Se cuenta que el apóstol Andrés, cuando vio desde lejos la cruz de su propio martirio, dirigió este saludo al madero sobre el que habría de ser crucificado: O bona crux, diu desiderata, sollicite amata, sine intermissione quæsita! Salve, oh Cruz, tanto tiempo deseada, amada con solicitud, buscada sin descanso... También nosotros podemos tomar la decisión, en esta Semana Santa, de buscar la Cruz en las cosas pequeñas de la jornada, de amarla cuando se hace presente en nuestra existencia, de dar gracias a Jesús cuando nos hace este don que es fuente de eficacia.

2. Quizá os preguntéis cómo hacer para amar verdaderamente la Cruz. Hay una sola respuesta: participando con fe y devoción en la Santa Misa. Juan Pablo II, en la carta apostólica con la que ha inaugurado el Año de la Eucaristía, ha expresado el deseo de que «la Santa Misa sea puesta al centro de la vida cristiana, y que en cada comunidad se haga lo posible por celebrarla decorosamente»[1].

Muchos de nosotros recordamos la devoción, fruto de su gran amor a Jesús, con que don Álvaro renovaba sacramentalmente el divino Sacrificio del Calvario. Tanto en las celebraciones solemnes, con la participación de miles de fieles, como en la Santa Misa diaria, mi queridísimo predecesor se identificaba con aquello que realizaba, bien consciente de ser en el altar, como todos los sacerdotes, Cristo mismo.

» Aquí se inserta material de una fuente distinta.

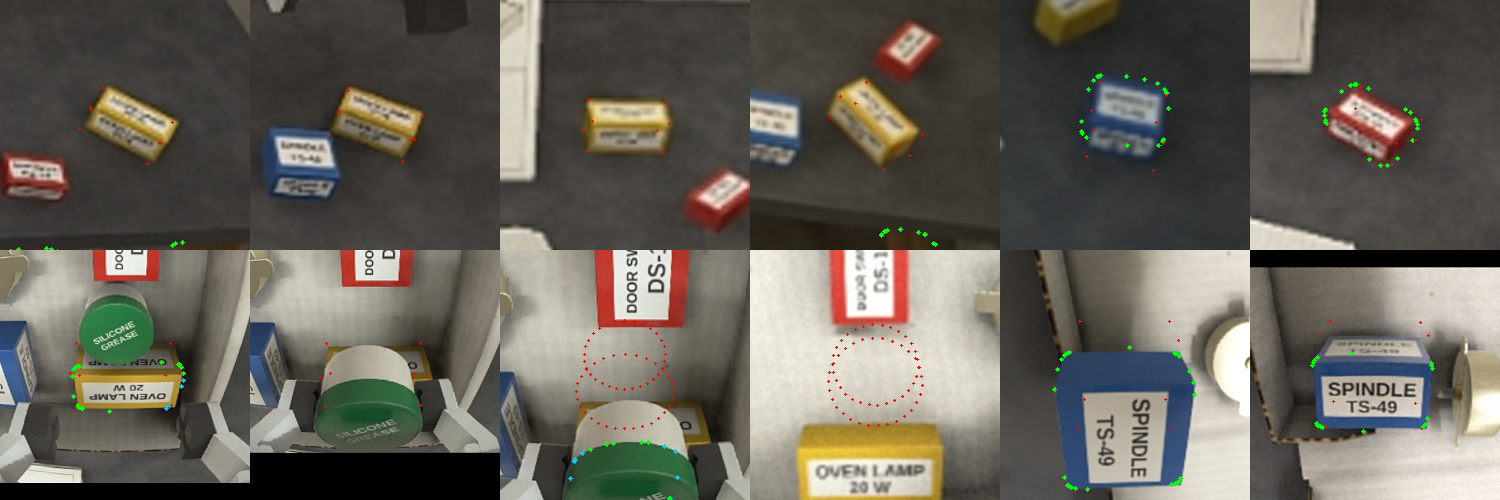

Hermanas y hermanos queridos, dejadme que os proponga dos acuciantes preguntas: las dirijo también a mí mismo. ¿Cómo vivimos la Santa Misa? ¿Somos conscientes, en cada circunstancia, de que no se trata de la simple conmemoración de algo acaecido hace veinte siglos, sino de la actualización misteriosa de la muerte y resurrección de Nuestro Señor Jesucristo? Este gran evento, que físicamente ha tenido lugar una sola vez en la historia, se realiza sobre el altar, de modo a la vez misterioso y real, bajo el velo de las especies sacramentales, cada vez que el ministro ordenado por la Iglesia obra in persona Christi, hace las veces de Cristo.

Pidamos a la Santísima Trinidad la gracia de no acostumbrarnos nunca a celebrar o a participar en la Misa; de saber descubrir y recibir, con asombro siempre nuevo, el don inconmensurable del Cuerpo y la Sangre de Cristo, que Dios Padre nos hace mediante la potencia del Espíritu Santo. De este modo, también en nuestras vidas se realizarán aquellas palabras que escribía San Josemaría, hablando con el Señor en momentos de auténtica efusión de amor: Por eso, ¡qué obligado estoy a amar la Misa! (“Nuestra” Misa, Jesús...)[2].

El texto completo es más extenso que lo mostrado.